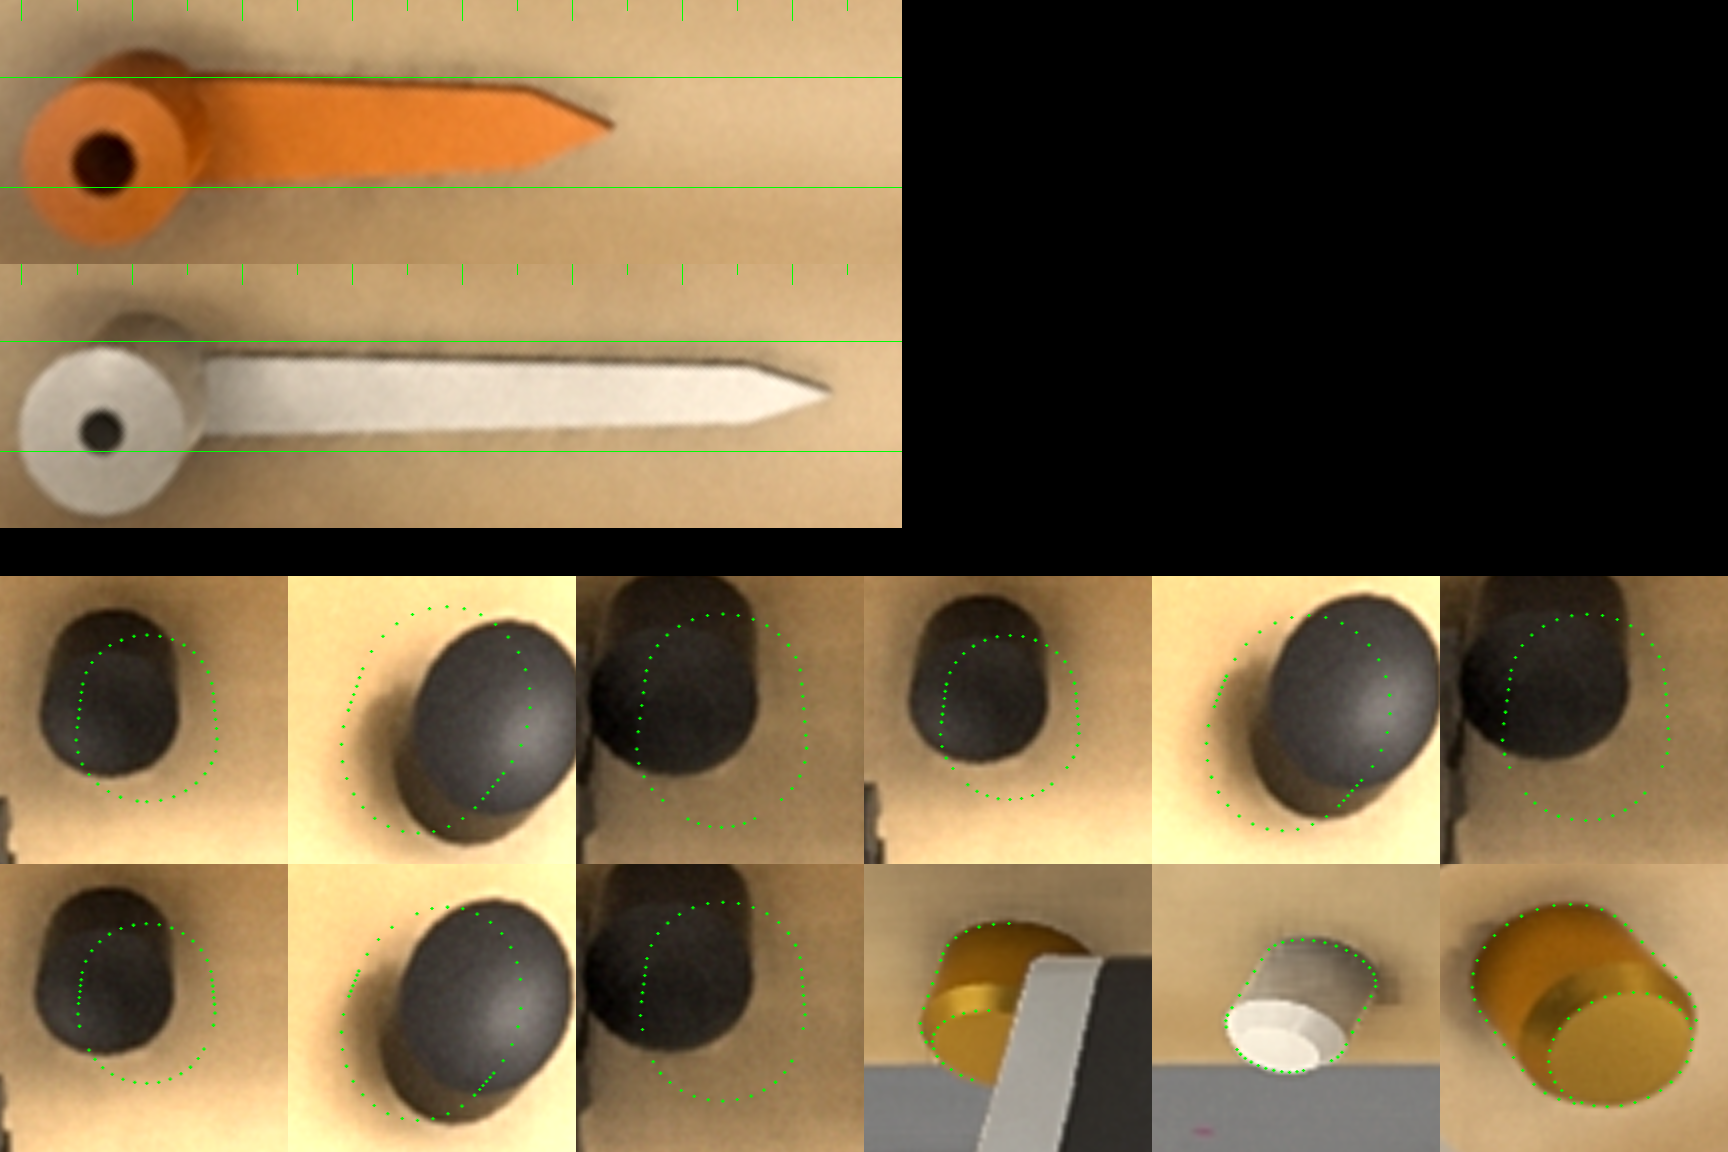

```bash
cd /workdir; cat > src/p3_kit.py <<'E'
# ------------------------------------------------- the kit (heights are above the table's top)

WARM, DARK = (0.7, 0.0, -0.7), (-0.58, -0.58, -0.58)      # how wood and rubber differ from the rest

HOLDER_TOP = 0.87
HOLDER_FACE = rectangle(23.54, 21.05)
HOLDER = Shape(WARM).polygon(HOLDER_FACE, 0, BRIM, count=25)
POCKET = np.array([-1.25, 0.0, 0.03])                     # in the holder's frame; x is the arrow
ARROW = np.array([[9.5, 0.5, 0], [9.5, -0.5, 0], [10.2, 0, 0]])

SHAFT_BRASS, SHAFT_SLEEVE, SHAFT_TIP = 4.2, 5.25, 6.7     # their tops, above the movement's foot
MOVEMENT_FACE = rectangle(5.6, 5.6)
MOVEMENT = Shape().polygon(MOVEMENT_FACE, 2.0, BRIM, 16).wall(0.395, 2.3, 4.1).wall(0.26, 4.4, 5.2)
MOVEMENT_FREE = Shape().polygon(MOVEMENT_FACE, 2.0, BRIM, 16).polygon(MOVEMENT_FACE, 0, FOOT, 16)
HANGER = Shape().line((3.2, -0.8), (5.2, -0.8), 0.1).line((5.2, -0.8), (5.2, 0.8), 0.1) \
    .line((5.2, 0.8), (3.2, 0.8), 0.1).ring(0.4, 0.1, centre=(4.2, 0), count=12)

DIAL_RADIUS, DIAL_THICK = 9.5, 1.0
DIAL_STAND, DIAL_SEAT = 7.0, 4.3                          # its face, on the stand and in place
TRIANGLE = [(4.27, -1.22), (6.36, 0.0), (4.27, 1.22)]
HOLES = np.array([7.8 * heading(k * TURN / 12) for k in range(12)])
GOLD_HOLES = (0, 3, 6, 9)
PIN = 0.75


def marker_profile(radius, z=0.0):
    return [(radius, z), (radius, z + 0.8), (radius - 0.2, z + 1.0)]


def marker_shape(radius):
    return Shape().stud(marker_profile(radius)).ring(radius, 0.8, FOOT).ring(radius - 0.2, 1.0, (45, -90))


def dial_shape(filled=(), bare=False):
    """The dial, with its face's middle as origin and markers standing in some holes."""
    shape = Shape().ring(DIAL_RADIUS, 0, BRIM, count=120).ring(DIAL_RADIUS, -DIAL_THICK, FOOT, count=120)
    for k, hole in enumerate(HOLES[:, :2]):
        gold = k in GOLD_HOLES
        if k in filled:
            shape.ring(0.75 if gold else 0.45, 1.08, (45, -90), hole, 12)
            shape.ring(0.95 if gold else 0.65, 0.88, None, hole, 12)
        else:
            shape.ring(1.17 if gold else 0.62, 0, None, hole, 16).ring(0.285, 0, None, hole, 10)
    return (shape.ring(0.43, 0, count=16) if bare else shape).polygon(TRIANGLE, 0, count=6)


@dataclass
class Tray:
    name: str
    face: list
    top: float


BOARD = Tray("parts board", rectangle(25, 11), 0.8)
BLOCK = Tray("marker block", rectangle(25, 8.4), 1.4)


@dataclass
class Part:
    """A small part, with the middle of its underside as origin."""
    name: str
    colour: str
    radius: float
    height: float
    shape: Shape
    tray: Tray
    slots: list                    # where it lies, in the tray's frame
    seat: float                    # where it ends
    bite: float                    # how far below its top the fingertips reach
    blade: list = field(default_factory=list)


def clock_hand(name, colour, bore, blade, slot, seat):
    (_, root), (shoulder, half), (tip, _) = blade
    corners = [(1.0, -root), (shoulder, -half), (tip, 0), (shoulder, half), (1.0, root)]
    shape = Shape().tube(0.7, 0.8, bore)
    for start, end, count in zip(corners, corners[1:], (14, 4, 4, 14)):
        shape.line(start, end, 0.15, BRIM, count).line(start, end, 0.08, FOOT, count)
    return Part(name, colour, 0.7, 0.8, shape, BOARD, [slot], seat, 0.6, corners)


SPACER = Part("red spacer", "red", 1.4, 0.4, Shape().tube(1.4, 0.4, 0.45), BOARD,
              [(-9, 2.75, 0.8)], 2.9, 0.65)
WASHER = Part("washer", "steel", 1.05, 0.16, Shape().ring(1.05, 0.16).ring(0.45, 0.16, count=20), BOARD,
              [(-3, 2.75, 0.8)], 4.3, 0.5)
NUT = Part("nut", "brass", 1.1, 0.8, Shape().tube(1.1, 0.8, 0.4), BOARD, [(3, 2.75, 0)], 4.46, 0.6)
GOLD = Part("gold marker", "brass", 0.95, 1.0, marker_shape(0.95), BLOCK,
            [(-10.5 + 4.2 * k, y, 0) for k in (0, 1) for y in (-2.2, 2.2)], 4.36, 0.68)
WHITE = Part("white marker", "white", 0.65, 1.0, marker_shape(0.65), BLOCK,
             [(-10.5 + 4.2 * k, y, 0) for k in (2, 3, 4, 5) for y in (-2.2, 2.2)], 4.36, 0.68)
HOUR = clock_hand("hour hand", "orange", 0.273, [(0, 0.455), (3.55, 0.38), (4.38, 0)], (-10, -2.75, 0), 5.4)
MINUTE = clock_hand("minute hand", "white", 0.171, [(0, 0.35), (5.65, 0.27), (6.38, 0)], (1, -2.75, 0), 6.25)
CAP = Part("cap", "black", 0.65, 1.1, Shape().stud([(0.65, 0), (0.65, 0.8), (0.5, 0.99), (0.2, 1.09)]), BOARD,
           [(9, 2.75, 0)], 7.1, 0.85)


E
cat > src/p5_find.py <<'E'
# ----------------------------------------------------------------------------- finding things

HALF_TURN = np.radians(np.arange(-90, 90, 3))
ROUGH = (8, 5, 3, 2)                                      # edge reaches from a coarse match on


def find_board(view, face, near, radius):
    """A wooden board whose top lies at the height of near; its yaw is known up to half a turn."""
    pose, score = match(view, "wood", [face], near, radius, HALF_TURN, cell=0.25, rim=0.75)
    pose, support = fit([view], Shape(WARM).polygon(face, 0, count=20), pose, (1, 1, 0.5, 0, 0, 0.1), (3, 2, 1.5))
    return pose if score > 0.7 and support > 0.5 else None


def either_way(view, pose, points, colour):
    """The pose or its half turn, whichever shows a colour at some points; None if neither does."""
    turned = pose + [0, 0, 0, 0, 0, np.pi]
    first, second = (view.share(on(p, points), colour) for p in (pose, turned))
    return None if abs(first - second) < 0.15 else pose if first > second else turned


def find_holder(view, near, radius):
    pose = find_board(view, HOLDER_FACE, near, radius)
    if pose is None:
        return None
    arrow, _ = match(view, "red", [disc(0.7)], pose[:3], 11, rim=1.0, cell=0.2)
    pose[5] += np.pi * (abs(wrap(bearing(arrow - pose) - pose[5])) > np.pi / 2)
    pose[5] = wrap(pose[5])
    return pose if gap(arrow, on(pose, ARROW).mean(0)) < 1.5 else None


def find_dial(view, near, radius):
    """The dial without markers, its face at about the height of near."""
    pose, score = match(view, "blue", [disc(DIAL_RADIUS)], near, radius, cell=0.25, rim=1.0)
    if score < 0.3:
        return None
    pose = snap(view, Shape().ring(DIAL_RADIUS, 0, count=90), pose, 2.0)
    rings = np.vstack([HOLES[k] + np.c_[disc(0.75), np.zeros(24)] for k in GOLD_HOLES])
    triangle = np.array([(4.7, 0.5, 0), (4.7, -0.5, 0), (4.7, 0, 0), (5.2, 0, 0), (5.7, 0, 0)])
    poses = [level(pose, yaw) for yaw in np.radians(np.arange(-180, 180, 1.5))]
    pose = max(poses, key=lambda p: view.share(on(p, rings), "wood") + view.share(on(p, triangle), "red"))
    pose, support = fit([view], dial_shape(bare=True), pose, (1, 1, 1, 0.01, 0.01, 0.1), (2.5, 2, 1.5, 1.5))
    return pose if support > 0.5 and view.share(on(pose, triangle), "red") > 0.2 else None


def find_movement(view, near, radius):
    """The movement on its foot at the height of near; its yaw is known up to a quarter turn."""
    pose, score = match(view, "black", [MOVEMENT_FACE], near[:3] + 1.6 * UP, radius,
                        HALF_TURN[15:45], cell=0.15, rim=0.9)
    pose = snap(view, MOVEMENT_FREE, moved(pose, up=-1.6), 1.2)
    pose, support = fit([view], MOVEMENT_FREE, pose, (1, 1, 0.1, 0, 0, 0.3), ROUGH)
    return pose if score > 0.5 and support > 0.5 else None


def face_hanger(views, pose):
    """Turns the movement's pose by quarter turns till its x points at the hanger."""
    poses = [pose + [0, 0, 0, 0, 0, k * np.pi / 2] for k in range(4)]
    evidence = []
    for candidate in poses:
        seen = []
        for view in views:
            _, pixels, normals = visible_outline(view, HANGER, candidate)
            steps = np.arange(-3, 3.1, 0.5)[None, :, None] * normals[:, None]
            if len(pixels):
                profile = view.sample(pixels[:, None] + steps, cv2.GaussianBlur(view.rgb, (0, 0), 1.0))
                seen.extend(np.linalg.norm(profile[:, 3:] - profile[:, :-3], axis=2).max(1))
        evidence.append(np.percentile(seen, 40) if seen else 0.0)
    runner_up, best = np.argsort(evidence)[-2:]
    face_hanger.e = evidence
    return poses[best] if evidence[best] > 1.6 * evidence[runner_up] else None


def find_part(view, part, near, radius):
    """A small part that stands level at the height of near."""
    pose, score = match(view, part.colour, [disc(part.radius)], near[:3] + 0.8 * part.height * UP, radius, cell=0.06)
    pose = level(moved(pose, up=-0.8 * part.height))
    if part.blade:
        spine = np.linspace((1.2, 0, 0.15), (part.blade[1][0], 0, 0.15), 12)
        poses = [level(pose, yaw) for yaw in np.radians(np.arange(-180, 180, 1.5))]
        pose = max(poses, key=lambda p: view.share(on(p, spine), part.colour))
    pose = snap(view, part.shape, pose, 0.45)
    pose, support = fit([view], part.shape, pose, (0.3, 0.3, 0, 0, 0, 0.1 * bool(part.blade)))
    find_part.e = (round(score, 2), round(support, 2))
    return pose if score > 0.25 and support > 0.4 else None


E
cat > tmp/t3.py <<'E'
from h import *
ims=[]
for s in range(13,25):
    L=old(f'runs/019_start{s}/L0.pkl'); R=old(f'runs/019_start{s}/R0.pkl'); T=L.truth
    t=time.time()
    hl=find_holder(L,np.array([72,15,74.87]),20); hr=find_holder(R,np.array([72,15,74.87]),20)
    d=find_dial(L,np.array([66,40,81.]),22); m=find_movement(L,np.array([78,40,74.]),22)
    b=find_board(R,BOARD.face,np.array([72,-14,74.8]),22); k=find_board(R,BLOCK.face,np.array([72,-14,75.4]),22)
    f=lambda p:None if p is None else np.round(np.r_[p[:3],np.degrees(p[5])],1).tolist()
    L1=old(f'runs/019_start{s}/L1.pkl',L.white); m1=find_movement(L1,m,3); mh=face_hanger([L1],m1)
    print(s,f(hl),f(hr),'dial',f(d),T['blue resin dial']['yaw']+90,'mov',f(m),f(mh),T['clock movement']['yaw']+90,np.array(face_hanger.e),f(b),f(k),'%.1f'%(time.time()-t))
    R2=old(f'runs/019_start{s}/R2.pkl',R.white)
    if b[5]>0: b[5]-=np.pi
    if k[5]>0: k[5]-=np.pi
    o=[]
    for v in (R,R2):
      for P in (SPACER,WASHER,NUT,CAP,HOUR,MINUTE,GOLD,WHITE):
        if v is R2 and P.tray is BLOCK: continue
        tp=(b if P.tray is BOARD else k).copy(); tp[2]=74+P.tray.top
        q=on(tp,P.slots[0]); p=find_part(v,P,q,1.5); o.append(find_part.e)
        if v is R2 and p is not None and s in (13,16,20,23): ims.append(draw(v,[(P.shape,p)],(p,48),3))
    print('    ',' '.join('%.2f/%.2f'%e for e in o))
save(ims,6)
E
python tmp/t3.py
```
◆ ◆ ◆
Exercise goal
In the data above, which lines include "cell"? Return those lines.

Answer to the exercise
    pose, score = match(view, "wood", [face], near, radius, HALF_TURN, cell=0.25, rim=0.75)
    arrow, _ = match(view, "red", [disc(0.7)], pose[:3], 11, rim=1.0, cell=0.2)
    pose, score = match(view, "blue", [disc(DIAL_RADIUS)], near, radius, cell=0.25, rim=1.0)
                        HALF_TURN[15:45], cell=0.15, rim=0.9)
    pose, score = match(view, part.colour, [disc(part.radius)], near[:3] + 0.8 * part.height * UP, radius, cell=0.06)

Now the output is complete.